In December 2021, Donaldson created a third influencer tournament featuring 15 competitors with a grand prize of $1 million. In January 2022, Forbes ranked Donaldson as YouTube's highest-earning creator, earning an estimated $54 million in 2021. Forbes stated that his income in 2021 would have placed him 40th in the 2020 Forbes Celebrity 100, earning as much money as Vin Diesel and Lewis Hamilton did in 2020.

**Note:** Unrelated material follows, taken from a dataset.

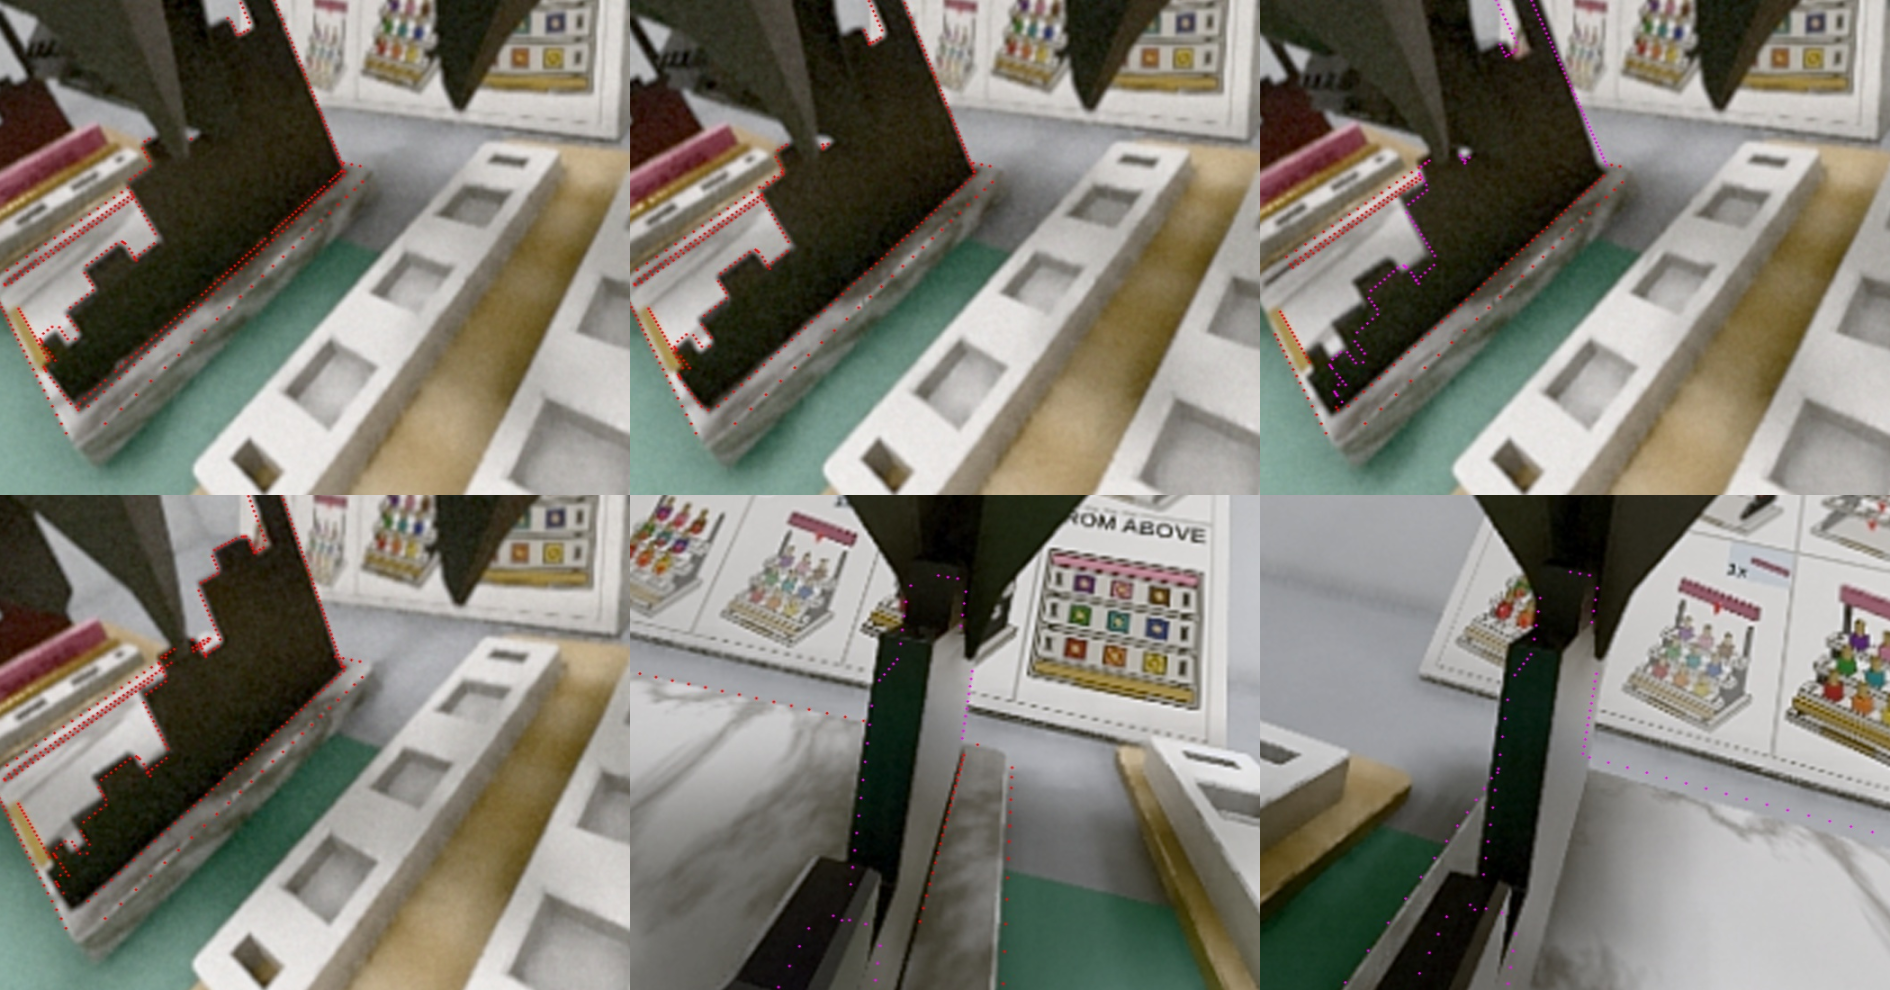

On July 28, 2022, Donaldson surpassed 100 million subscribers on his main channel, making him the fifth channel and the second individual YouTuber to achieve the milestone. On November 17, 2022, Donaldson achieved the Guinness World Record of "Most Subscribers for an Individual Male on YouTube" with his MrBeast channel at 112 million subscribers. The previous record holder, PewDiePie, had held the record as the most subscribed YouTuber for almost ten years. Donaldson achieved one billion video views over 30 days on his main YouTube channel in November 2022. On October 15, 2023, Donaldson surpassed 200 million subscribers. His YouTube Shorts video "Would You Fly to Paris for a Baguette?" is the most-watched video on his main YouTube channel, having more than 1.5 billion views and 56 million likes as of May 2025.

On June 2, 2024, Donaldson surpassed India-based music label and film production company T-Series for the title of the most subscribed channel on YouTube, with 267 million. On July 10, 2024, Donaldson became the first YouTuber to surpass 300 million subscribers. On July 13, 2024, Donaldson uploaded his 300 million subscribers special, "50 YouTubers Fight for $1,000,000". The video featured guest appearances from Howie Mandel, Miranda Cosgrove, and Joey Chestnut. The video accumulated 71 million views in its first 24 hours, becoming Donaldson's most-viewed video in that timeframe. In his video "Beat Ronaldo, Win $1,000,000", Cristiano Ronaldo, Tom Brady, and Bryson DeChambeau made guest appearances. On April 25, 2025, Donaldson and Uruguayan YouTuber Fede Vigevani hosted an influencer basketball game featuring a team of Spanish-speaking creators and a team of English-speaking creators. Neymar, Stephen Curry, and Serena Williams made guest appearances in the video "Beat Neymar, Win $500,000". On June 1, 2025, Donaldson became the first YouTuber to surpass 400 million subscribers. On January 2026, Beast Industries raised $200 million from Bitmine at a $5 billion valuation. On June 12, 2026, Donaldson became the first creator to reach 500 million YouTube subscribers, marking the milestone with a live stream countdown. Over 600,000 people watched the live stream.

== Video content ==
In his early career, Donaldson primarily uploaded Let's Plays videos, "best and worst" roundups, and commentary about YouTube culture. His current content usually falls into three formats: stunt challenges that demand difficult or risky tasks, so-called "junklord" experiments that rely on an unusually large quantity of a single product, and giveaway competitions that award substantial cash or prizes, often through games. (Note: Examples of each genre:
- Stunt: "Microwaving a Microwave," "I Counted to 100,000"
- Junklord: "I Built a Giant House Using Only Legos," "I Ate $100,000 Golden Ice Cream."
- Giveaway: "Extreme $500,000 Game of Tag," "Giving a Random Homeless Man $10,000") Giveaway videos remain a defining element of his channel.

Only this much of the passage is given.